What’s Next after WCAG? Project Silver to Broaden Future Accessibility Guidelines beyond the Web, Content
The Web Content Accessibility Guidelines version 2.0 (WCAG 2.0) was published in 2008. That makes it 10 years old and in need of a major update! But information and communications technologies are exploding beyond the web—is even the name outdated? What comes after WCAG 2.0 if not WCAG 3?
Jeanne Spellman, web accessibility engineer for the The Paciello Group (TPG) and a World Wide Web Consortium (W3C) representative, talks to Microassist’s Vivian Cullipher about “Project Silver” and its very first design sprint. That happened the week of the CSUN Assistive Technology Conference. Following a year of research and feedback gathering, 30 accessibility experts—practitioners, policy makers, lawyers, user experience designers, advocates, and more—got together to reimagine accessibility guidelines.
Here’s what developed.
Jeanne Spellman Interview Topics: Project Silver and the “New WCAG”
To hear the complete 27-minute recording at once, try the full playlist on SoundCloud. Otherwise, this CSUN interview is presented in three parts, with a transcript following each audio clip:
- Introducing “Project Silver”—March 2018 Design Sprint Considers Needs of Tomorrow’s Accessibility Guidelines [“Introducing Project Silver” Transcript]
- Moving Beyond the “Web” in Web Content Accessibility Guidelines [“Beyond the Web” Transcript]
- Getting Involved in Project Silver: Join the W3C Silver Community Group [“Get Involved” Transcript]
For more on Project Silver and WCAG, please visit the Resources section on this page.
Introducing “Project Silver”—March 2018 Design Sprint Considers Needs of Tomorrow’s Accessibility Guidelines
Transcript: Introducing “Project Silver”
00:00
VIVIAN CULLIPHER:
Hi, This is Vivian Cullipher from Microassist.
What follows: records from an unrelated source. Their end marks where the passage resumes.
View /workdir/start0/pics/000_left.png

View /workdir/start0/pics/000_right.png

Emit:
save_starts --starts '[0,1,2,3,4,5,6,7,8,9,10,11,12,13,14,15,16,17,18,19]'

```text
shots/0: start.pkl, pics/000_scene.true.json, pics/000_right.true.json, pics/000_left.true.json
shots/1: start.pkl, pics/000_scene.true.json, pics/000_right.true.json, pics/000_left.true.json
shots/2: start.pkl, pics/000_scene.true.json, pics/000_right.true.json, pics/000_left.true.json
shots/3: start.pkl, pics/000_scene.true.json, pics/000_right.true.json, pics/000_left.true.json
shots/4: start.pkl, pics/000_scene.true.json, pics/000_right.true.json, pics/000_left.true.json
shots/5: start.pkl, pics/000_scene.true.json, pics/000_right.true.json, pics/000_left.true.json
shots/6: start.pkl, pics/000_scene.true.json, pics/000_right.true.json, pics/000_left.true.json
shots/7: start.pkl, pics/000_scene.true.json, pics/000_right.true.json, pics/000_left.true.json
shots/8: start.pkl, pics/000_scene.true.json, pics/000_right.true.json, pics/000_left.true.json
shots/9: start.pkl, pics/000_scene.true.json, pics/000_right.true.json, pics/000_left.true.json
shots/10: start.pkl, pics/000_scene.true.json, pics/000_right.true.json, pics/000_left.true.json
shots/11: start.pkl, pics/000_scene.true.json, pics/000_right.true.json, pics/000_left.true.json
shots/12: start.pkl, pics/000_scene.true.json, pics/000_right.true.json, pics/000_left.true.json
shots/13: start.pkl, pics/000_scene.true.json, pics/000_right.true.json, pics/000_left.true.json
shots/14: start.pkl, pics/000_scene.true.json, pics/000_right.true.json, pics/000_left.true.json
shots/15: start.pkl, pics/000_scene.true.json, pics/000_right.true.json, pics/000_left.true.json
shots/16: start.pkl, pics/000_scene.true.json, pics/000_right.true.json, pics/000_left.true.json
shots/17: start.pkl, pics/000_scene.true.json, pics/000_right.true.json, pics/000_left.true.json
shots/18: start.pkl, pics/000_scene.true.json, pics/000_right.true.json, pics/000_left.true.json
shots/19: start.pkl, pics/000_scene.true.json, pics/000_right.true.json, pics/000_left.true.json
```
I’m here at CSUN, Assistive Technology Conference 2018. As you’ve probably seen in some of the other clips that are on the Microassist website, I am interviewing a few folks who are deeply involved in accessibility. Right now, I am here with Jeanne Spellman. Jeanne Spellman has been involved in accessibility for several years. Is it, maybe 10, I think it was? Or, has it been longer than…
00:29
JEANNE SPELLMAN
It’s been longer than that.
00:30
VIVIAN:
It’s been longer than that? Well, I tell you what, why don’t I let you introduce yourself? Tell me who you’re with, what your role is, and what you’re doing here at CSUN.
00:37
JEANNE:
Great. Well, I’m Jeanne Spellman. I work for The Paciello Group, which is an accessibility consultancy. Prior to that, I worked for the W3C doing accessibility guideline work. Now, I am working on a new project for the W3C as a representative of The Paciello Group.
The project that I’m working on is the Project Silver, which is just a code name. We haven’t started working on what we’re actually going to name it, but it is the guidelines that will be the successor of WCAG 2. You might think of it as WCAG 3, except we know it’s going to be broader than web, and it’s going to be broader than content, so it’ll need a new name. Rather than try to figure out the name now, we’re calling it Project Silver, which is kind of cute, because if you think about accessibility guidelines, “…AG,” then “Ag” is the chemical symbol for silver, so that’s why we are Project Silver. I didn’t think of that.
01:42
VIVIAN:
That is very clever. That is very clever. It’s really neat to hear the explanation behind it, because of course, my first thought was, “Well, there’s gold, and bronze, and some other metals involved at some point.” But, that’s wonderful. I really like that connection.
Tell me about the work you are doing with Silver. I assume that’s going to be covered a little bit in your session tomorrow. Is that right?
02:05
JEANNE:
Yes. Yes.
02:06
VIVIAN:
Okay. Tell me a little bit about the work that you’re doing with Silver.
02:09
JEANNE:
All right. Well, a group of us started working…Oh, I think it was two years ago. We realized that WCAG 2.0 was published in 2008. The web was a very different place then. It really had not been significantly updated in all that time.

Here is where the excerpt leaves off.